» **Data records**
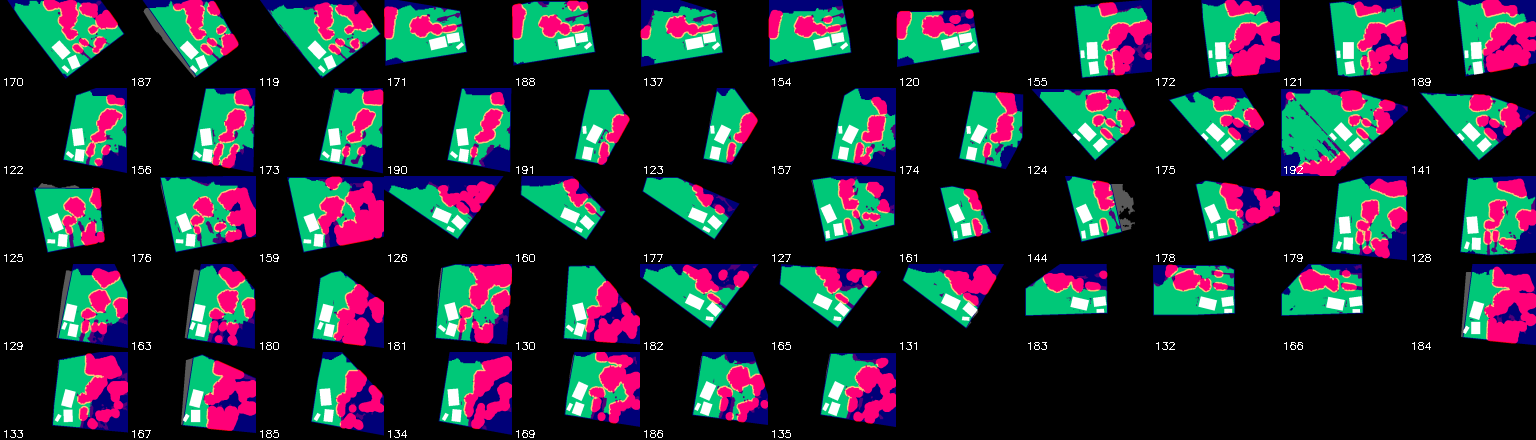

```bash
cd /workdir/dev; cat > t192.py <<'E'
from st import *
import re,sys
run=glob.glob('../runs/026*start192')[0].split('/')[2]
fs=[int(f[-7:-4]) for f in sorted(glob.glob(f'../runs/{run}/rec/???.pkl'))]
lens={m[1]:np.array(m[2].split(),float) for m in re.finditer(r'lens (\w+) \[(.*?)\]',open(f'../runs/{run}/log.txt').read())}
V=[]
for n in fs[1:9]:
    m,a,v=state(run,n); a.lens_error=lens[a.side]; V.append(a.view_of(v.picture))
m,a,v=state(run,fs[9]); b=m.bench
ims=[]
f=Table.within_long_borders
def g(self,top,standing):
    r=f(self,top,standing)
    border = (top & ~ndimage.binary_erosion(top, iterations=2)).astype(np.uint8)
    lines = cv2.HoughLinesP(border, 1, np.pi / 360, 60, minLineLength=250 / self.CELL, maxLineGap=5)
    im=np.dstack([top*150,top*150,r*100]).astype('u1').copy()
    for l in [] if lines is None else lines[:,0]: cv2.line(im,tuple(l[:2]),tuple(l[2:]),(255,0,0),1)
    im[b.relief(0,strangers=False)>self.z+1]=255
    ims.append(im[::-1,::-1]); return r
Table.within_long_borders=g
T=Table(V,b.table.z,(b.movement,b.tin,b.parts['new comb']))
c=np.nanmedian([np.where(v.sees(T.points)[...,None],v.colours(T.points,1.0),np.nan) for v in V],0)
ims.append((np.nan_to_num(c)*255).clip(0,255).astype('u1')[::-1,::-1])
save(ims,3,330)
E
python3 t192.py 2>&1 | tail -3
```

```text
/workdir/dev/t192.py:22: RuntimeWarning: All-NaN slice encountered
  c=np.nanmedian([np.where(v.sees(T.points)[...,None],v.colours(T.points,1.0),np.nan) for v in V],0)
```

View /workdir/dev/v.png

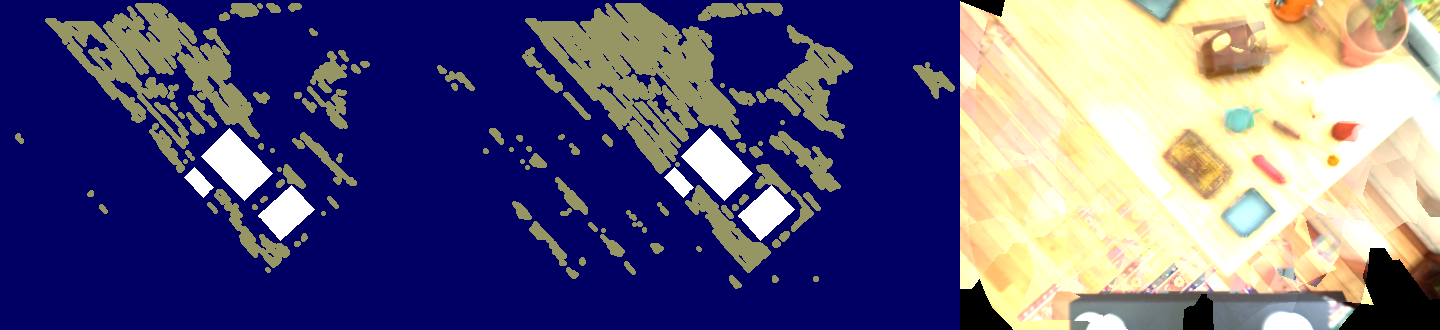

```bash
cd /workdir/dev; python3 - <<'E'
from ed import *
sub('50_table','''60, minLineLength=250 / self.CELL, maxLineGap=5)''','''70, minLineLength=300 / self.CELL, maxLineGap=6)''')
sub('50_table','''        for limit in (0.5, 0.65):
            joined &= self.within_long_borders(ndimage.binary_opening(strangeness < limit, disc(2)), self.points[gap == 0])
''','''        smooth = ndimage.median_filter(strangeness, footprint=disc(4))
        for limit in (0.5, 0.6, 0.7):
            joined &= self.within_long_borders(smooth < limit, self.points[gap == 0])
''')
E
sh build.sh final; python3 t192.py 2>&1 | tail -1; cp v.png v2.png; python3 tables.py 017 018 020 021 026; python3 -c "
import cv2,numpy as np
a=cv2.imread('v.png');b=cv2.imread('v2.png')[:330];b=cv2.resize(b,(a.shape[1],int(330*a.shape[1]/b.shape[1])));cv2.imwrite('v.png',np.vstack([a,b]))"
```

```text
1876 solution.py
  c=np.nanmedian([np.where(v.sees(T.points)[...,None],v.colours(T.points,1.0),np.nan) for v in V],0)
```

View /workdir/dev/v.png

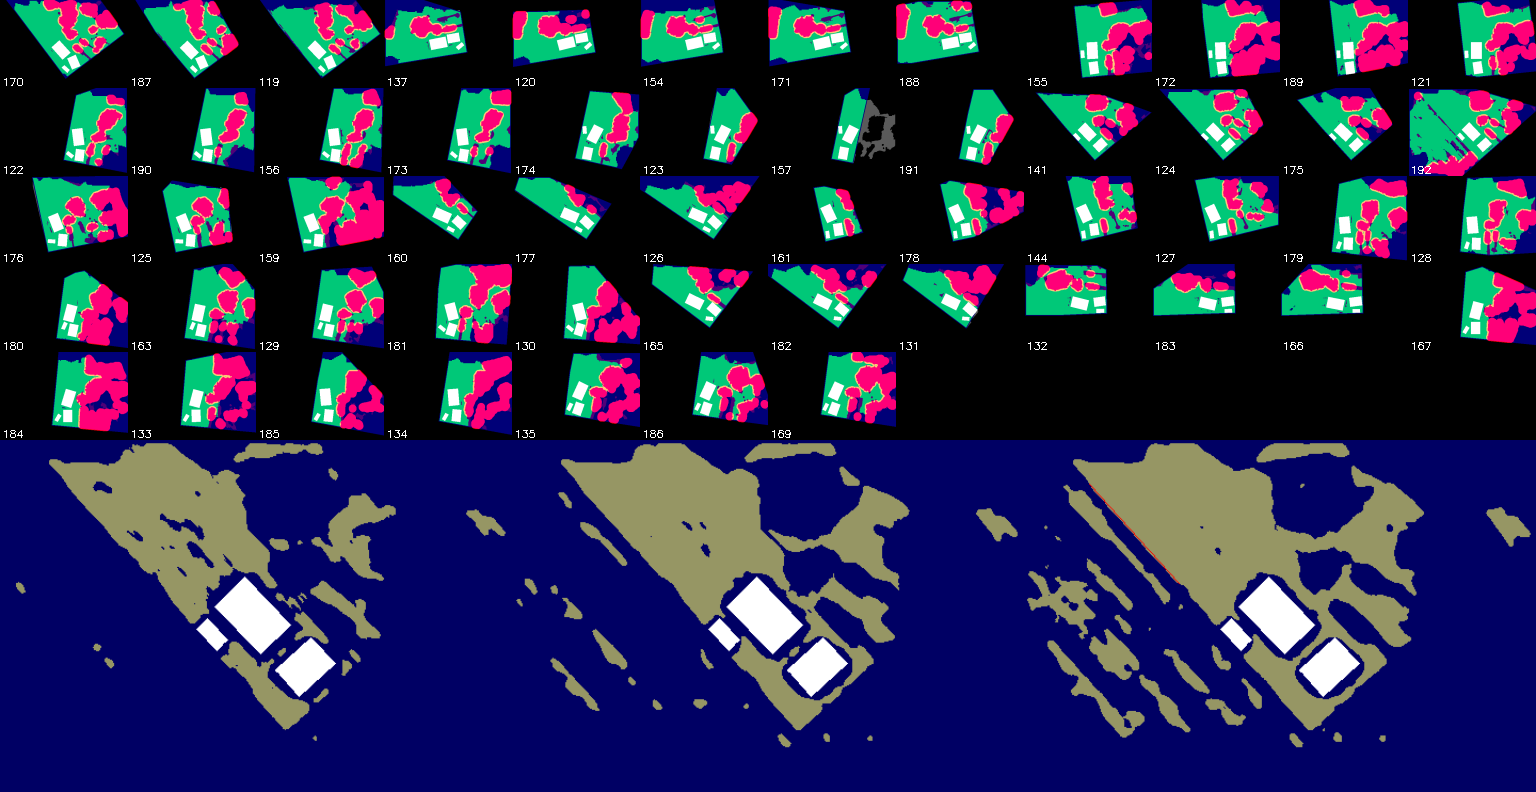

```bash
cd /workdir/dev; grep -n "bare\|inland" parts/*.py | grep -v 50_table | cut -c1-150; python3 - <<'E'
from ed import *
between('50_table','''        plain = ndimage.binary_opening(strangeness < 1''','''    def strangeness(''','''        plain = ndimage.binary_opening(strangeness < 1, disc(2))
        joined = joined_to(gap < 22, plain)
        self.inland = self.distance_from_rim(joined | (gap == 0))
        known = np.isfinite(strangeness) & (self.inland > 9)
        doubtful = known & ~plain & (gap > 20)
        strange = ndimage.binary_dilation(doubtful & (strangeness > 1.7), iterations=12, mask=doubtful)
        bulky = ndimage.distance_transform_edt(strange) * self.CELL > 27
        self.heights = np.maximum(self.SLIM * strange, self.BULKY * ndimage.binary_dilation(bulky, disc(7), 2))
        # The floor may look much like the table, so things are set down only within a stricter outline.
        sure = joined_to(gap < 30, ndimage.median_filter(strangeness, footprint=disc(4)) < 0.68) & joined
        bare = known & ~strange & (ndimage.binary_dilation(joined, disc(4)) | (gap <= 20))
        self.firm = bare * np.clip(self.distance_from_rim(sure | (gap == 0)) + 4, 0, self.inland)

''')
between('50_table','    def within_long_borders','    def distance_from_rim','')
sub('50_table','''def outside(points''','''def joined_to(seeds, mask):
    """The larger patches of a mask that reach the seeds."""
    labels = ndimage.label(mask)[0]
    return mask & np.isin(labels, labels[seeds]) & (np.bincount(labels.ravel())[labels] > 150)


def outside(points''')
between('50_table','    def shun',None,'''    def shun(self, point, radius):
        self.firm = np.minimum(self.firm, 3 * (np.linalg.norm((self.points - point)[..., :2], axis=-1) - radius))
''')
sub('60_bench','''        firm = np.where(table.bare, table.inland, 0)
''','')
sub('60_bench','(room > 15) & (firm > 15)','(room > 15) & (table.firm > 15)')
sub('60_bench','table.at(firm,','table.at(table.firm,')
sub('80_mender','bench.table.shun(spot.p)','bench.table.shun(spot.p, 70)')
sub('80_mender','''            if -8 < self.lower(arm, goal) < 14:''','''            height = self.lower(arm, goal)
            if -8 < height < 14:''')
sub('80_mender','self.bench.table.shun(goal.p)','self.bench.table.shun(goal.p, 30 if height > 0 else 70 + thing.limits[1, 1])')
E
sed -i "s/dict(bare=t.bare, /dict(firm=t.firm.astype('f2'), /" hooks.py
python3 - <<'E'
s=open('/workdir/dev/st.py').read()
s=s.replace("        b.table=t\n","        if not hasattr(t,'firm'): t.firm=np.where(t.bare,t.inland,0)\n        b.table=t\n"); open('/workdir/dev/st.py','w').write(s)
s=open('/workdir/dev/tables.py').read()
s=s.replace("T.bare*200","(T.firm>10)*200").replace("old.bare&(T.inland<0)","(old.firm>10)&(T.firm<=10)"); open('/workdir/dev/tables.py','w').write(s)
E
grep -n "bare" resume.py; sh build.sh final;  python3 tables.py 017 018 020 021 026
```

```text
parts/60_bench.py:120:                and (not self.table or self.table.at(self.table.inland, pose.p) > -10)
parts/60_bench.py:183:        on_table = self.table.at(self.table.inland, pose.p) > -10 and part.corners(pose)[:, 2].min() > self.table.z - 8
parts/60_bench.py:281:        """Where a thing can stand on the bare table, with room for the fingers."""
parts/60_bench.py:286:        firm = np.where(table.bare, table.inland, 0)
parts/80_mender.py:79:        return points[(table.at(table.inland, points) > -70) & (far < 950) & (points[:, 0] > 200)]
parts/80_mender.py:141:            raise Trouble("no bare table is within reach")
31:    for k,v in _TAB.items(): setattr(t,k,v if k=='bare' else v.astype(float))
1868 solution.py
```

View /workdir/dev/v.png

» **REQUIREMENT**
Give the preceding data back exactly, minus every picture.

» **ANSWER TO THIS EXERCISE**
```bash
cd /workdir/dev; cat > t192.py <<'E'
from st import *
import re,sys
run=glob.glob('../runs/026*start192')[0].split('/')[2]
fs=[int(f[-7:-4]) for f in sorted(glob.glob(f'../runs/{run}/rec/???.pkl'))]
lens={m[1]:np.array(m[2].split(),float) for m in re.finditer(r'lens (\w+) \[(.*?)\]',open(f'../runs/{run}/log.txt').read())}
V=[]
for n in fs[1:9]:
    m,a,v=state(run,n); a.lens_error=lens[a.side]; V.append(a.view_of(v.picture))
m,a,v=state(run,fs[9]); b=m.bench
ims=[]
f=Table.within_long_borders
def g(self,top,standing):
    r=f(self,top,standing)
    border = (top & ~ndimage.binary_erosion(top, iterations=2)).astype(np.uint8)
    lines = cv2.HoughLinesP(border, 1, np.pi / 360, 60, minLineLength=250 / self.CELL, maxLineGap=5)
    im=np.dstack([top*150,top*150,r*100]).astype('u1').copy()
    for l in [] if lines is None else lines[:,0]: cv2.line(im,tuple(l[:2]),tuple(l[2:]),(255,0,0),1)
    im[b.relief(0,strangers=False)>self.z+1]=255
    ims.append(im[::-1,::-1]); return r
Table.within_long_borders=g
T=Table(V,b.table.z,(b.movement,b.tin,b.parts['new comb']))
c=np.nanmedian([np.where(v.sees(T.points)[...,None],v.colours(T.points,1.0),np.nan) for v in V],0)
ims.append((np.nan_to_num(c)*255).clip(0,255).astype('u1')[::-1,::-1])
save(ims,3,330)
E
python3 t192.py 2>&1 | tail -3
```

```text
/workdir/dev/t192.py:22: RuntimeWarning: All-NaN slice encountered
  c=np.nanmedian([np.where(v.sees(T.points)[...,None],v.colours(T.points,1.0),np.nan) for v in V],0)
```

View /workdir/dev/v.png


```bash
cd /workdir/dev; python3 - <<'E'
from ed import *
sub('50_table','''60, minLineLength=250 / self.CELL, maxLineGap=5)''','''70, minLineLength=300 / self.CELL, maxLineGap=6)''')
sub('50_table','''        for limit in (0.5, 0.65):
            joined &= self.within_long_borders(ndimage.binary_opening(strangeness < limit, disc(2)), self.points[gap == 0])
''','''        smooth = ndimage.median_filter(strangeness, footprint=disc(4))
        for limit in (0.5, 0.6, 0.7):
            joined &= self.within_long_borders(smooth < limit, self.points[gap == 0])
''')
E
sh build.sh final; python3 t192.py 2>&1 | tail -1; cp v.png v2.png; python3 tables.py 017 018 020 021 026; python3 -c "
import cv2,numpy as np
a=cv2.imread('v.png');b=cv2.imread('v2.png')[:330];b=cv2.resize(b,(a.shape[1],int(330*a.shape[1]/b.shape[1])));cv2.imwrite('v.png',np.vstack([a,b]))"
```

```text
1876 solution.py
  c=np.nanmedian([np.where(v.sees(T.points)[...,None],v.colours(T.points,1.0),np.nan) for v in V],0)
```

View /workdir/dev/v.png


```bash
cd /workdir/dev; grep -n "bare\|inland" parts/*.py | grep -v 50_table | cut -c1-150; python3 - <<'E'
from ed import *
between('50_table','''        plain = ndimage.binary_opening(strangeness < 1''','''    def strangeness(''','''        plain = ndimage.binary_opening(strangeness < 1, disc(2))
        joined = joined_to(gap < 22, plain)
        self.inland = self.distance_from_rim(joined | (gap == 0))
        known = np.isfinite(strangeness) & (self.inland > 9)
        doubtful = known & ~plain & (gap > 20)
        strange = ndimage.binary_dilation(doubtful & (strangeness > 1.7), iterations=12, mask=doubtful)
        bulky = ndimage.distance_transform_edt(strange) * self.CELL > 27
        self.heights = np.maximum(self.SLIM * strange, self.BULKY * ndimage.binary_dilation(bulky, disc(7), 2))
        # The floor may look much like the table, so things are set down only within a stricter outline.
        sure = joined_to(gap < 30, ndimage.median_filter(strangeness, footprint=disc(4)) < 0.68) & joined
        bare = known & ~strange & (ndimage.binary_dilation(joined, disc(4)) | (gap <= 20))
        self.firm = bare * np.clip(self.distance_from_rim(sure | (gap == 0)) + 4, 0, self.inland)

''')
between('50_table','    def within_long_borders','    def distance_from_rim','')
sub('50_table','''def outside(points''','''def joined_to(seeds, mask):
    """The larger patches of a mask that reach the seeds."""
    labels = ndimage.label(mask)[0]
    return mask & np.isin(labels, labels[seeds]) & (np.bincount(labels.ravel())[labels] > 150)


def outside(points''')
between('50_table','    def shun',None,'''    def shun(self, point, radius):
        self.firm = np.minimum(self.firm, 3 * (np.linalg.norm((self.points - point)[..., :2], axis=-1) - radius))
''')
sub('60_bench','''        firm = np.where(table.bare, table.inland, 0)
''','')
sub('60_bench','(room > 15) & (firm > 15)','(room > 15) & (table.firm > 15)')
sub('60_bench','table.at(firm,','table.at(table.firm,')
sub('80_mender','bench.table.shun(spot.p)','bench.table.shun(spot.p, 70)')
sub('80_mender','''            if -8 < self.lower(arm, goal) < 14:''','''            height = self.lower(arm, goal)
            if -8 < height < 14:''')
sub('80_mender','self.bench.table.shun(goal.p)','self.bench.table.shun(goal.p, 30 if height > 0 else 70 + thing.limits[1, 1])')
E
sed -i "s/dict(bare=t.bare, /dict(firm=t.firm.astype('f2'), /" hooks.py
python3 - <<'E'
s=open('/workdir/dev/st.py').read()
s=s.replace("        b.table=t\n","        if not hasattr(t,'firm'): t.firm=np.where(t.bare,t.inland,0)\n        b.table=t\n"); open('/workdir/dev/st.py','w').write(s)
s=open('/workdir/dev/tables.py').read()
s=s.replace("T.bare*200","(T.firm>10)*200").replace("old.bare&(T.inland<0)","(old.firm>10)&(T.firm<=10)"); open('/workdir/dev/tables.py','w').write(s)
E
grep -n "bare" resume.py; sh build.sh final;  python3 tables.py 017 018 020 021 026
```

```text
parts/60_bench.py:120:                and (not self.table or self.table.at(self.table.inland, pose.p) > -10)
parts/60_bench.py:183:        on_table = self.table.at(self.table.inland, pose.p) > -10 and part.corners(pose)[:, 2].min() > self.table.z - 8
parts/60_bench.py:281:        """Where a thing can stand on the bare table, with room for the fingers."""
parts/60_bench.py:286:        firm = np.where(table.bare, table.inland, 0)
parts/80_mender.py:79:        return points[(table.at(table.inland, points) > -70) & (far < 950) & (points[:, 0] > 200)]
parts/80_mender.py:141:            raise Trouble("no bare table is within reach")
31:    for k,v in _TAB.items(): setattr(t,k,v if k=='bare' else v.astype(float))
1868 solution.py
```

View /workdir/dev/v.png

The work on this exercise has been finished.